Nigeria’s Defence Minister Resigns Amid Escalating Insecurity: A Nation at the Crossroads

By: Juba Global News Network
Abuja, Nigeria – December 10, 2025
In a move that’s left the country reeling, Nigeria’s Minister of Defence, Mohammed Badaru Abubakar, stepped down on December 6, 2025, officially citing “personal health grounds.” The brief, almost abrupt statement from the Presidential Villa came at a time when Nigeria’s decades-long struggle with banditry, insurgency, and rampant crime seems to be at its lowest ebb. More than 12,000 lives have been lost already in 2025, and over 3.8 million people are displaced, which is just staggering. President Bola Ahmed Tinubu, expressing “deep regret,” accepted Badaru’s resignation and immediately handed the Defence portfolio to his Chief of Staff, Rt. Hon.
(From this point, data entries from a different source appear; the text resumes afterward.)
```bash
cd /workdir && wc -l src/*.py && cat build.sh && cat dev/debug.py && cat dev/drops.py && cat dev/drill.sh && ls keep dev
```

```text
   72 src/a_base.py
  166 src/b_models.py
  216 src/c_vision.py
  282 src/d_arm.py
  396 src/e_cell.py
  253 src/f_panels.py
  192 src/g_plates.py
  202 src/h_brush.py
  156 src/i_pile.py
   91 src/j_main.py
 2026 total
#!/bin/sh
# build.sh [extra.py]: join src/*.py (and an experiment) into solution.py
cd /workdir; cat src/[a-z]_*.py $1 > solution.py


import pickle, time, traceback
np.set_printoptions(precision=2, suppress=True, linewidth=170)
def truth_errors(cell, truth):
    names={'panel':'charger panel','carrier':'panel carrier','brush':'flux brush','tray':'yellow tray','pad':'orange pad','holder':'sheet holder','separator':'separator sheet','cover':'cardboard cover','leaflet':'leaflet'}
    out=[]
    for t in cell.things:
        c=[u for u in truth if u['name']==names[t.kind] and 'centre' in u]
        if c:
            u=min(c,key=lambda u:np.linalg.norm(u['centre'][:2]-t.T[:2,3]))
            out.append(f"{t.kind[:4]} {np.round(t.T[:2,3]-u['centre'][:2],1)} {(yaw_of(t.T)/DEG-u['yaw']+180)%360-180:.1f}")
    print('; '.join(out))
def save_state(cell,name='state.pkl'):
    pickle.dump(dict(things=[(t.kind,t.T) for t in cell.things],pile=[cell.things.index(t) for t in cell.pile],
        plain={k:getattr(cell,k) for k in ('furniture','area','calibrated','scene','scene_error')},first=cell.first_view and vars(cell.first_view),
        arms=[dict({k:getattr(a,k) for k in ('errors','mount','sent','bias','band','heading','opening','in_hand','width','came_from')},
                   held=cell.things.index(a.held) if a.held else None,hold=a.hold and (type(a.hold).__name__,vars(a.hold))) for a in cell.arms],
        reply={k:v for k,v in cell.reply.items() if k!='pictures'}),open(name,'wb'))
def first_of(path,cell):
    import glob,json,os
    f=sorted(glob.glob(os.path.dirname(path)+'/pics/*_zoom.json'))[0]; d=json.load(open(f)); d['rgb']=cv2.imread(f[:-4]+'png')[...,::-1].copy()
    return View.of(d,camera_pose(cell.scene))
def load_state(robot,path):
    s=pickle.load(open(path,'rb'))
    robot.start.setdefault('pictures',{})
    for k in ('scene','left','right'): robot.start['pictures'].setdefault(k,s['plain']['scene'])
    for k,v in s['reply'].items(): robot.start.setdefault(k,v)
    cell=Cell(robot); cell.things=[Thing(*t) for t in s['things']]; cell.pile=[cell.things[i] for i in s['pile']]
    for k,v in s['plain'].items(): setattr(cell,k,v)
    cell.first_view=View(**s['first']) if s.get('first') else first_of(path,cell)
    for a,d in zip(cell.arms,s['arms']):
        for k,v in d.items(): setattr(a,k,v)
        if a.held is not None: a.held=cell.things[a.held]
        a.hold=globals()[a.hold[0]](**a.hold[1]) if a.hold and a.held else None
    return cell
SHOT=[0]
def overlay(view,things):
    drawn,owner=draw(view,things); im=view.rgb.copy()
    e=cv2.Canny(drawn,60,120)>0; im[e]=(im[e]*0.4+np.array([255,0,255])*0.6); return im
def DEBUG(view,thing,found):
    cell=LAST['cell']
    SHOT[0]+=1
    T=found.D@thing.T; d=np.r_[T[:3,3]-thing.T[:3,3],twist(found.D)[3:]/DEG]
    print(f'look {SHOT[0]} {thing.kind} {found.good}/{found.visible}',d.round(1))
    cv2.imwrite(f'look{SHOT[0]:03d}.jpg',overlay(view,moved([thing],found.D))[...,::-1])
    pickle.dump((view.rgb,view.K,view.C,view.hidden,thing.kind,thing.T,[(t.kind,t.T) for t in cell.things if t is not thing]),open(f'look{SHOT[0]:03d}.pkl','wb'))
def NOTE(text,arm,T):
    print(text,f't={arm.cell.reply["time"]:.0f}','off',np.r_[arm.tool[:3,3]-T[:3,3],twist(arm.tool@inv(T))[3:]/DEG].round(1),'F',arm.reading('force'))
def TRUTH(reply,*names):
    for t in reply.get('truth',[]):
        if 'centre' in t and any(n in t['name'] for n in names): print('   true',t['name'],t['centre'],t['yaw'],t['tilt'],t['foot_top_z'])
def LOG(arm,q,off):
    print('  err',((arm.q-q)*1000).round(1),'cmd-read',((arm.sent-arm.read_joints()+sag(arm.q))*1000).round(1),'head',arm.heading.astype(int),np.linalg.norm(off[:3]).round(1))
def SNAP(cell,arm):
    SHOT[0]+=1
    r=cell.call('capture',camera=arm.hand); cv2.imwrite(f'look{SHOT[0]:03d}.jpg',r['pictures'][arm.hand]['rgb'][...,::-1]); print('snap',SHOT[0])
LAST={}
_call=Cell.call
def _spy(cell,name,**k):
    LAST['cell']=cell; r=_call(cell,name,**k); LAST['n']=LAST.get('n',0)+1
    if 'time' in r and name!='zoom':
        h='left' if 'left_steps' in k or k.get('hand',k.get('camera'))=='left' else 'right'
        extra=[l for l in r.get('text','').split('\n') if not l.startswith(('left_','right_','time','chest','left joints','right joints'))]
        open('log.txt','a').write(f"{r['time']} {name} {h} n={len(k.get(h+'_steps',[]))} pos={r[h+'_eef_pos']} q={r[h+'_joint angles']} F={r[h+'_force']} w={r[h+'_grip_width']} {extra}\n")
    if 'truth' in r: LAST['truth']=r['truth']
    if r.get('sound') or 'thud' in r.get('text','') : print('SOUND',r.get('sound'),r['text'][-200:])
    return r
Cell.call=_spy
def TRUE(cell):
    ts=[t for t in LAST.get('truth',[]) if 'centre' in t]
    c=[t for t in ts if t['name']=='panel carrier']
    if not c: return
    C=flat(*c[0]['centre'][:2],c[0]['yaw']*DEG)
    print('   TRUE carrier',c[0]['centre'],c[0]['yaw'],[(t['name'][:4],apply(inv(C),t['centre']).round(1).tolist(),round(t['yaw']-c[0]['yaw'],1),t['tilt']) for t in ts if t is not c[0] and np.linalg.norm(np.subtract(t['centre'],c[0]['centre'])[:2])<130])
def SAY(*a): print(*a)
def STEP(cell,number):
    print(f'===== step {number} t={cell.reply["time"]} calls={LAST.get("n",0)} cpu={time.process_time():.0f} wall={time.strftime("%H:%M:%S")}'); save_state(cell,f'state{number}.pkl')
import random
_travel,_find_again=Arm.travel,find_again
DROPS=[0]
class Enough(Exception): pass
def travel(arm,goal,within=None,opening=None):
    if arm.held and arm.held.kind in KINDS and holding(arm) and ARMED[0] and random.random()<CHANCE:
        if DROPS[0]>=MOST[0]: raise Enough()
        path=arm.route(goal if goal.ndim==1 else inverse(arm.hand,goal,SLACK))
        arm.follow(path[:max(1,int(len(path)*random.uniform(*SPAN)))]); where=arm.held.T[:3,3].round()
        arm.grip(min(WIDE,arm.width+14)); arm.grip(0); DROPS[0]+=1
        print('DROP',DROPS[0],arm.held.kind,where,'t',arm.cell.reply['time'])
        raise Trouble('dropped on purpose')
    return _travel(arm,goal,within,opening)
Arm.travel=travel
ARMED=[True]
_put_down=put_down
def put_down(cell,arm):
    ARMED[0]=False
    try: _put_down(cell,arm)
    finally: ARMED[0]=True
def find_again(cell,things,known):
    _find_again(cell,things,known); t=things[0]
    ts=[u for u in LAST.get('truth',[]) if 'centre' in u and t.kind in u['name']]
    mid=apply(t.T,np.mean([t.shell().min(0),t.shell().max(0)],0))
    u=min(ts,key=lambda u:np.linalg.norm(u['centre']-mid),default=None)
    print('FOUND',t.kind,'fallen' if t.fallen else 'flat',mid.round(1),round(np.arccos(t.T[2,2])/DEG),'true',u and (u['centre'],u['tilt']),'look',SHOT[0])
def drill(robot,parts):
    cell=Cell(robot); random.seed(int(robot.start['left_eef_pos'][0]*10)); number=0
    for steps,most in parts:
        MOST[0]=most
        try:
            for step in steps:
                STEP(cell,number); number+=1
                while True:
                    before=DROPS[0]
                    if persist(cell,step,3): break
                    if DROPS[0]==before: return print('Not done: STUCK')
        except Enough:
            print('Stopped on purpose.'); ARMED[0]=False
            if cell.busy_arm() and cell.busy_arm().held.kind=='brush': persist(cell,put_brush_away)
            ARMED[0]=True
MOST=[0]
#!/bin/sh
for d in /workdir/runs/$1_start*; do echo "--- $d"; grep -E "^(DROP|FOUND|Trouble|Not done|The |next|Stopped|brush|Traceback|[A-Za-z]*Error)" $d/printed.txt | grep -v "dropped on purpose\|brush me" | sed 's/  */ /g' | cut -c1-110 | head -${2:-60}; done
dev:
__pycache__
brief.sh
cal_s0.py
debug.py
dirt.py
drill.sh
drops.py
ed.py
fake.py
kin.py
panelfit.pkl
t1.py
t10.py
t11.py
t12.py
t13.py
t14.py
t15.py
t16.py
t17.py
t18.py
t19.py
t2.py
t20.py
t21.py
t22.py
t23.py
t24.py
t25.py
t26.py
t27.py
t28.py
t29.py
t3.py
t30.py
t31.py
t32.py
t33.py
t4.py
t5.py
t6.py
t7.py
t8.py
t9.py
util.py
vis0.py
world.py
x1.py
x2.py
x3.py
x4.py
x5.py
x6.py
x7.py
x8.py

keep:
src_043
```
Femi Gbajabiamila, in an acting capacity—at least until a permanent replacement can be found. Still, not many people in Abuja, and certainly not in the violence-ravaged villages across the northwest and north-central regions, buy the health excuse. People close to the State House and the military brass, who spoke on condition of anonymity, paint a picture of a minister overwhelmed by non-stop criticism, endless power struggles, and just the enormous scale of Nigeria’s security meltdown—one so bad that huge swathes of the country feel practically abandoned by government.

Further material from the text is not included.